Одна послушница меня очень удивила свом внезапным увлечением Достоевским. В общем, здесь удивительного мало, Достоевский православный писатель. И, тем не менее, это несколько странно для человека, постоянно погруженного в молитву и борьбу со страстями. Это требует объяснения. Я спросил ее, почему она предпочитает больше времени проводить за чтением этого писателя, нежели за святыми отцами. Она ответила, что ведь творчество Достоевского наполнено идеями святых отцов.
Здесь важно проинтерпретировать не столько данную констатацию, сколько сам факт такого предпочтения, то есть, зачем все-таки читать переложения отцов в форму художественного повествования, когда можно непосредственно обратиться к источнику, который вдохновил на такие переложения. Ответ будет одновременно простой и сложный. Сложный потому, что люди, так поступающие как эта послушница, вряд ли отдают себе отчет в том, почету такое положение дел имеет место в пространстве православной культуры.
Современный христианин не может удовлетвориться только текстами отцов, написанными тысячу лет назад. Для того, чтобы “продраться” к смыслам в их текстах, нужно кроме культурных шор, преодолеть и духовную дистанцию. Такой духовной конгениальностью обладают только святые; но не нужно всем предъявлять одинаковые требования. Нужна сегодняшняя, современная мне переинтерпретация Евангелия, применительно к моей эпохе, моей ситуации, к теперешним проблемам и духу времени. И так как такого живого богословского знания у нас почти никто не производит и даже отсутствует готовность к тому из-за превратного понимания верной, в сущности, идеи о том, что все уже сказано отцами (хотя все уже сказано в Евангелии), то эту функцию исполняет литература. Кажется, в одном интервью диакон Андрей Кураев рассказывает, как во время своего обучения в Румынии, он отметил, что богословские знания удовлетворялись студентами духовной семинарии из художественной литературы не в меньшей мере, чем из святоотеческих текстов.
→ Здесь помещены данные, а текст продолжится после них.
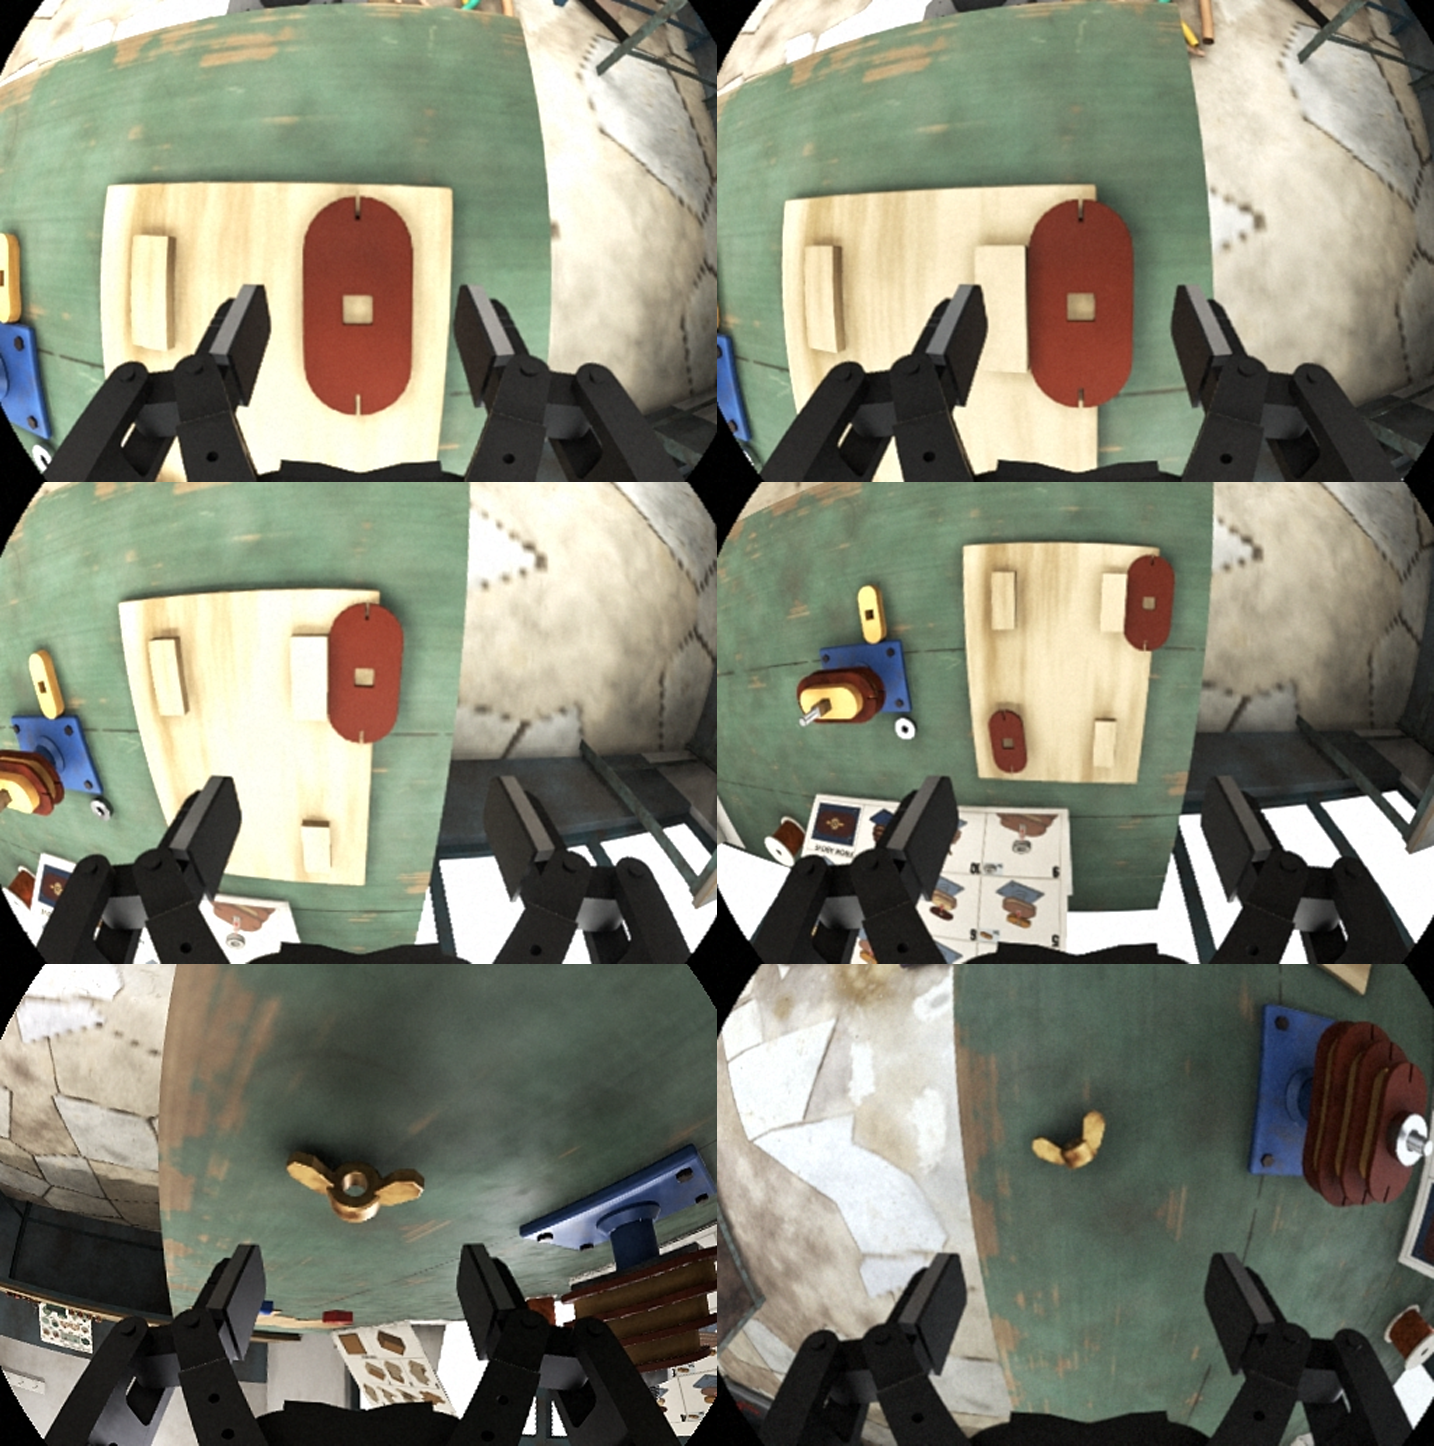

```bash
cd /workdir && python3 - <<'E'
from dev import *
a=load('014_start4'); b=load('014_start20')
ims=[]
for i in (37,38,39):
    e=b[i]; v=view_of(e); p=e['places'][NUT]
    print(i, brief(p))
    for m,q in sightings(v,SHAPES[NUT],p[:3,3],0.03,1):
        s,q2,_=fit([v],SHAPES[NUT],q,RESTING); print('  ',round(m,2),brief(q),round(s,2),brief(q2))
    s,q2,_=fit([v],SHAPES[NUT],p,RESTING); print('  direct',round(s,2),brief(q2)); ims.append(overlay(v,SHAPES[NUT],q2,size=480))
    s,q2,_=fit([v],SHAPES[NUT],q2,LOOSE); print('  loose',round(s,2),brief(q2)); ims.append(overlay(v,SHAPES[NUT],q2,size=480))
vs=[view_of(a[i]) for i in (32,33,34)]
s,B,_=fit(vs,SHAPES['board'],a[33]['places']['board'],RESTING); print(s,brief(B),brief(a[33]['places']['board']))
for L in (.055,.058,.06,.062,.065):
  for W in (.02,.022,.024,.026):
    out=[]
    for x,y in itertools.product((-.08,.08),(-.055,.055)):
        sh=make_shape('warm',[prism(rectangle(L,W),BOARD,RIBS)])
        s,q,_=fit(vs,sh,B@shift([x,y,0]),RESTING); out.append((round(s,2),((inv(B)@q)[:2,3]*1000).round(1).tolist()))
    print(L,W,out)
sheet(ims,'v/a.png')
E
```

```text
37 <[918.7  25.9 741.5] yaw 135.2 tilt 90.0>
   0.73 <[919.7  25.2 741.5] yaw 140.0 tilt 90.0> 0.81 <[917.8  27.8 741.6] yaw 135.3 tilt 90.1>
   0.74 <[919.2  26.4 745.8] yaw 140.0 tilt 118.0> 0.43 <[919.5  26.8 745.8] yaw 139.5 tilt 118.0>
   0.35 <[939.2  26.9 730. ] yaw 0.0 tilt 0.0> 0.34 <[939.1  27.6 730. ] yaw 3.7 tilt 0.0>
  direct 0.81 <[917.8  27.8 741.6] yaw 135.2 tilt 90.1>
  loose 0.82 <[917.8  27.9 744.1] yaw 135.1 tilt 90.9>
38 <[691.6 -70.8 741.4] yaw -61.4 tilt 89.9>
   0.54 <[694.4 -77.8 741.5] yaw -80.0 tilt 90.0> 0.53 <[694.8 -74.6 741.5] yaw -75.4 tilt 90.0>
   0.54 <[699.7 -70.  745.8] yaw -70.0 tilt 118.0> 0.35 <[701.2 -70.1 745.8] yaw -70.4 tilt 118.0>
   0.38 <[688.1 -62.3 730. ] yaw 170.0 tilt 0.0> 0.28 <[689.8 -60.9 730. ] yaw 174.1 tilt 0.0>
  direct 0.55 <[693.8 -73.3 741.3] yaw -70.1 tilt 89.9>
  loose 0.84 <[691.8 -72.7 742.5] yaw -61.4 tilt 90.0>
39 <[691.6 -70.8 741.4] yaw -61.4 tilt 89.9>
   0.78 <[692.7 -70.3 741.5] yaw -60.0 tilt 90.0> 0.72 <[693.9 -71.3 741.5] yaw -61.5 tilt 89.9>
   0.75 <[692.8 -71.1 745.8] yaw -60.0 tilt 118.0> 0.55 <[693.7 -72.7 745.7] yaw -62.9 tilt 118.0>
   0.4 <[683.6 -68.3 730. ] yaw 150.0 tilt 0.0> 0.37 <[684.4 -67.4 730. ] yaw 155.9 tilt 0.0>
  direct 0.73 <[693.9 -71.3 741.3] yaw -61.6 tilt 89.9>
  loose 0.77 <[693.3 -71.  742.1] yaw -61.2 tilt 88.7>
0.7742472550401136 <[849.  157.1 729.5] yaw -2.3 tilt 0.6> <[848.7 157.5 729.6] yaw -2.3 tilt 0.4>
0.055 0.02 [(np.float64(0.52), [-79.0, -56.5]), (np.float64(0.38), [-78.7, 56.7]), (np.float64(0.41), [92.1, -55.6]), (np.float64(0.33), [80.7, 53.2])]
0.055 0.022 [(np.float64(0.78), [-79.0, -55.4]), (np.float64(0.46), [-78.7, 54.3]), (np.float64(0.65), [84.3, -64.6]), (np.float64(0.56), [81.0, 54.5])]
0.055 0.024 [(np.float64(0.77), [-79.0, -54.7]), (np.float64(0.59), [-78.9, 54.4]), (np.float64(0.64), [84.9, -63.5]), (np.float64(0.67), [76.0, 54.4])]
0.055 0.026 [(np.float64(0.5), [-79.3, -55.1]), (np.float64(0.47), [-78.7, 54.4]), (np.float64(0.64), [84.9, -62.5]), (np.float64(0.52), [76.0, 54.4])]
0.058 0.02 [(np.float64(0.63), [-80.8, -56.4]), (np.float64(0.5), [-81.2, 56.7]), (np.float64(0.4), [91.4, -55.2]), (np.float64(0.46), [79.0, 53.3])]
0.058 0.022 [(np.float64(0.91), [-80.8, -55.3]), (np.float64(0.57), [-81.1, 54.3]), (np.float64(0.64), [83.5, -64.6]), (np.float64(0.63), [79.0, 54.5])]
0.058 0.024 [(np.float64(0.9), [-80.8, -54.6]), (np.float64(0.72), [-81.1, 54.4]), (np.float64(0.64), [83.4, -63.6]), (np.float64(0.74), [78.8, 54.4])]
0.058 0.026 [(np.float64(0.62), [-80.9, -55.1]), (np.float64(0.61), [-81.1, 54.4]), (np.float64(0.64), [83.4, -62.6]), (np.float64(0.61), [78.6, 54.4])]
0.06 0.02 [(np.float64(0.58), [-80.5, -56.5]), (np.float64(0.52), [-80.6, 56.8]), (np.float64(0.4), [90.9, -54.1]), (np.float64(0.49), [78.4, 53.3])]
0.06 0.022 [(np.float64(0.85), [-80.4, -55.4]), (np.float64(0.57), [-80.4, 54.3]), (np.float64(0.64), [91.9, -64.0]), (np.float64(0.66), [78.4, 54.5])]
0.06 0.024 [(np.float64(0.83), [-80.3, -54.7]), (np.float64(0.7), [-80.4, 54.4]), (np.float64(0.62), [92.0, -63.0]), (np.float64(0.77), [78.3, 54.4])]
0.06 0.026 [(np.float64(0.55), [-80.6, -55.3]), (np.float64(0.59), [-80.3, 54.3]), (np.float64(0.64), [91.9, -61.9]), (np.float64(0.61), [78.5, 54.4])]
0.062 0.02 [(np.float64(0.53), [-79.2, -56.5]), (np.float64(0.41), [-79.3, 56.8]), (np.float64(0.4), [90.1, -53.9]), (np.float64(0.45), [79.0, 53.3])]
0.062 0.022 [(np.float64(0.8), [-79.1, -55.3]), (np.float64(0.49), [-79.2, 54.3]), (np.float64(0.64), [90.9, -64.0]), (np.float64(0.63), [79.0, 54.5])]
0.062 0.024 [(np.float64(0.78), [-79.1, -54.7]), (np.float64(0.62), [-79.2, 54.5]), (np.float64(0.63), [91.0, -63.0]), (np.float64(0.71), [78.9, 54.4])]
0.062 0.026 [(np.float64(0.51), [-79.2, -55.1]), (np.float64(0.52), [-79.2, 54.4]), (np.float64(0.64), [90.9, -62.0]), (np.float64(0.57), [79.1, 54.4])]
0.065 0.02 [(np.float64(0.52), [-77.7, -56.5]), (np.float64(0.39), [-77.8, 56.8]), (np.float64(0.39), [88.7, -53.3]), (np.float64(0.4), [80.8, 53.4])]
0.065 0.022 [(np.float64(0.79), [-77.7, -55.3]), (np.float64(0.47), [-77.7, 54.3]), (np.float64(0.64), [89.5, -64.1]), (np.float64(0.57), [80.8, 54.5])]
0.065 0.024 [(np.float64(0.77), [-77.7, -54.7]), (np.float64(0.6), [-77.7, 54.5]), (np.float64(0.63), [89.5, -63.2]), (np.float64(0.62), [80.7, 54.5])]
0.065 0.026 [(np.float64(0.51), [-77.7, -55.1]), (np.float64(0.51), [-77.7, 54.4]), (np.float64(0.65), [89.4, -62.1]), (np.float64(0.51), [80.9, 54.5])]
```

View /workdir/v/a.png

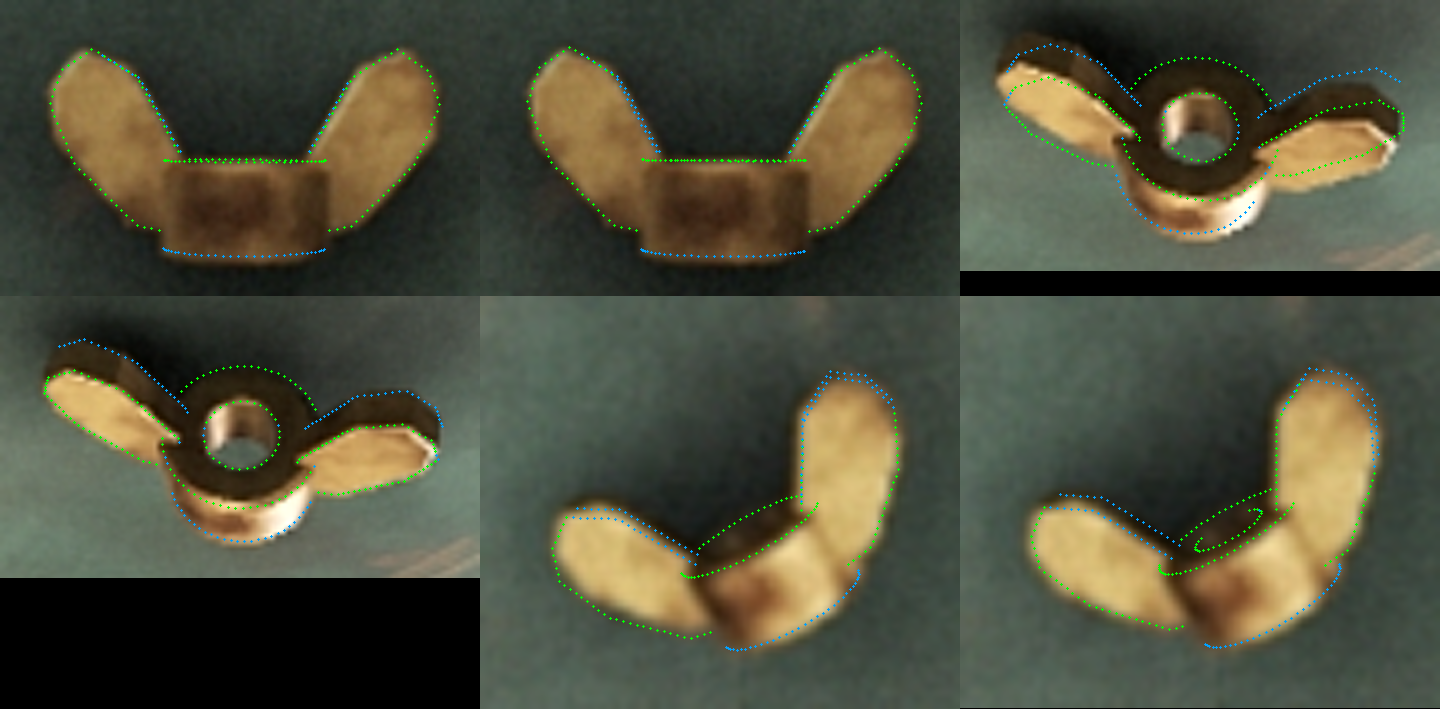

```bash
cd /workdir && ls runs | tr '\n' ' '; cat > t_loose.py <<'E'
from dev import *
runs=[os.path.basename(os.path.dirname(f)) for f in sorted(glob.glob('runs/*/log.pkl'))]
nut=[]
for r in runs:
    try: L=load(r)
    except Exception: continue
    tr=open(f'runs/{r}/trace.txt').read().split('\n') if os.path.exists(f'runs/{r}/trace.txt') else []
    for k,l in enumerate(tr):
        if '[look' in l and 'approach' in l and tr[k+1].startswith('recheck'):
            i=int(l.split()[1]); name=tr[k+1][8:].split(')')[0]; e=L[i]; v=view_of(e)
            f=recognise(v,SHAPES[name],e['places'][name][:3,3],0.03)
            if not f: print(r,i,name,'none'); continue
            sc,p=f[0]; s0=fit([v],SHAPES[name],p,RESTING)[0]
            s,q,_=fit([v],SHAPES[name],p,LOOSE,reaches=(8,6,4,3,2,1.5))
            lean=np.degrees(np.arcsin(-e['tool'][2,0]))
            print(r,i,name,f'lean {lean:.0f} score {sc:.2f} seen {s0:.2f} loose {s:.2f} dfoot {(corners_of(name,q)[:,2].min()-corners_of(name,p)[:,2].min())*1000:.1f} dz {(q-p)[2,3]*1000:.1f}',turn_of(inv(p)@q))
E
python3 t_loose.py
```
Писателям, как и религиозным философам почему то всегда было легче в России заниматься творческой интерпретацией Евангелия, чем богословам (в чем, безусловно, сказались последствия богословской цензуры в дореволюционной России и засилье школьного нетворческого богословия и одной лишь церковной науки, которую по ошибке до сих пор называют богословием почему-то). Принцип философской герменевтики находит большее применение у тех, кто с ним вообще не знаком из лекционных курсов – у писателей и святых отцов, которые писали всегда о своих современниках и для современников – чем у окончивших богословские факультеты и академии.
По большему счету отказ от символизирования и концептуализирования это отказ и от богословия. Отличие богословов от обычных христиан в том, что они концептуализируют духовный опыт и выявляют его закономерности, тогда как остальные верующие его только переживают. Но в полном смысле концептуализация богословская – это всегда самоконцептуализация; то есть рецепция собственного опыта и рефлексия над ним. А это означает, что богословы занимаются не только теоретическими экспликациями, но обладают глубоко пережитым духовным знанием. Статус рационального в богословии не самовоспроизводится на собственном материале, но поддерживается постоянным усилием по вытеснению из его сферы элементов, оказывающихся не-мыслью, не-мыслимым.
Отрицание необходимости концептуализаций есть следствие непонимания герменевтических задач богословия. Напротив, когда возникает потребность свидетельствовать, становится самоочевидной функция концептуализаций (мое утверждение носит общий констативный характер, оно не направлено непосредственно на автора «Против ложного единения»).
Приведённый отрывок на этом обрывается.